The International Energy Agency (IEA) has released its latest forecast: by the end of 2026, global data center electricity consumption will exceed 1,000 TWh — equivalent to Japan's entire annual electricity usage.
For context, that figure stood at 460 TWh in 2022, meaning consumption has more than doubled in less than four years.
Where is the growth coming from?
The vast majority comes from AI.
Specifically, two types of workloads: AI model training (which fewer players are doing) and AI inference (which an increasing number of users are running).
A January 2026 report from Bloom Energy estimated that U.S. data center energy demand would surge from 80 GW in 2025 to 150 GW in 2028 — nearly doubling in three years, almost entirely driven by AI.

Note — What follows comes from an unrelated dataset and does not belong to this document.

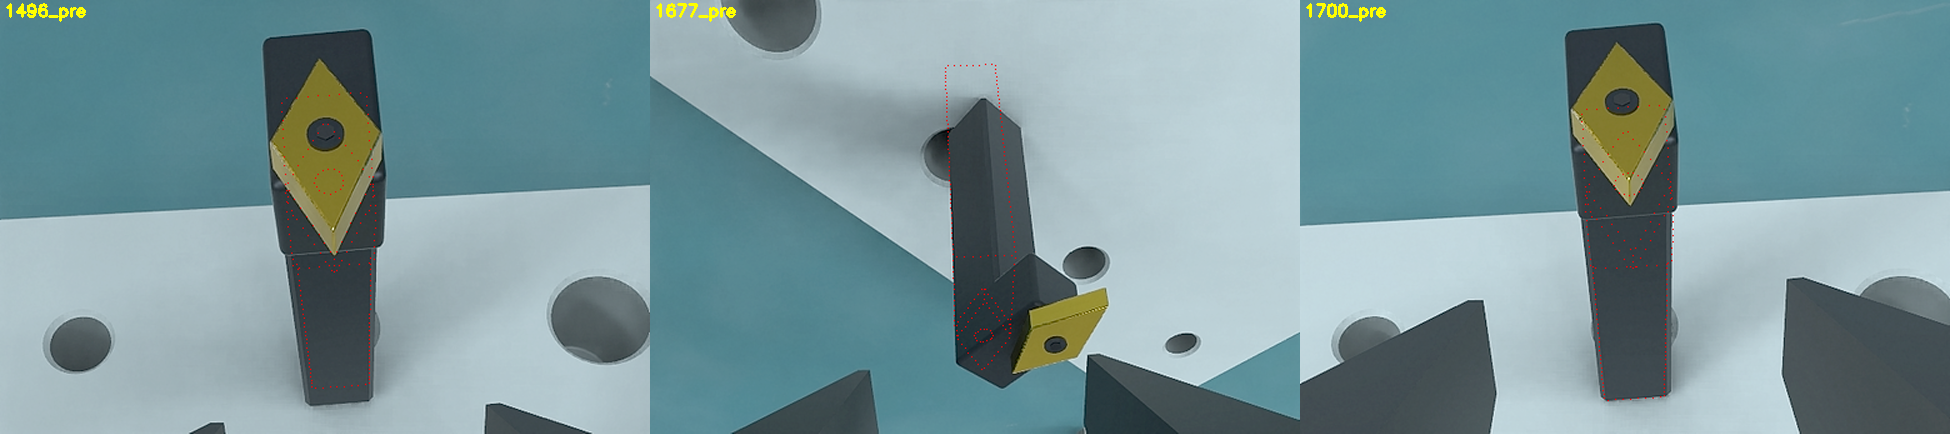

The U.S. Energy Information Administration takes a longer view, projecting that data centers could account for 12% of total U.S. electricity consumption by 2030, up from 4% today.
To put the scale in perspective: a single large AI training facility requires between 100 MW and 1,000 MW of dedicated power. The highest-end facility consumes as much electricity as 800,000 typical homes.
The grid is buckling under the strain
This is not just an abstract energy statistic — it is already affecting real people.
A March analysis by Consumer Reports found that in data-center-dense regions such as Virginia, Texas, and Georgia, residential electricity bills have risen by 8% to 15%.
This raises a politically charged question: who should pay for AI's electricity consumption?
Data center operators typically secure discounted bulk power rates, while residential rates continue to climb. The fairness of this pricing structure is now being debated in those states.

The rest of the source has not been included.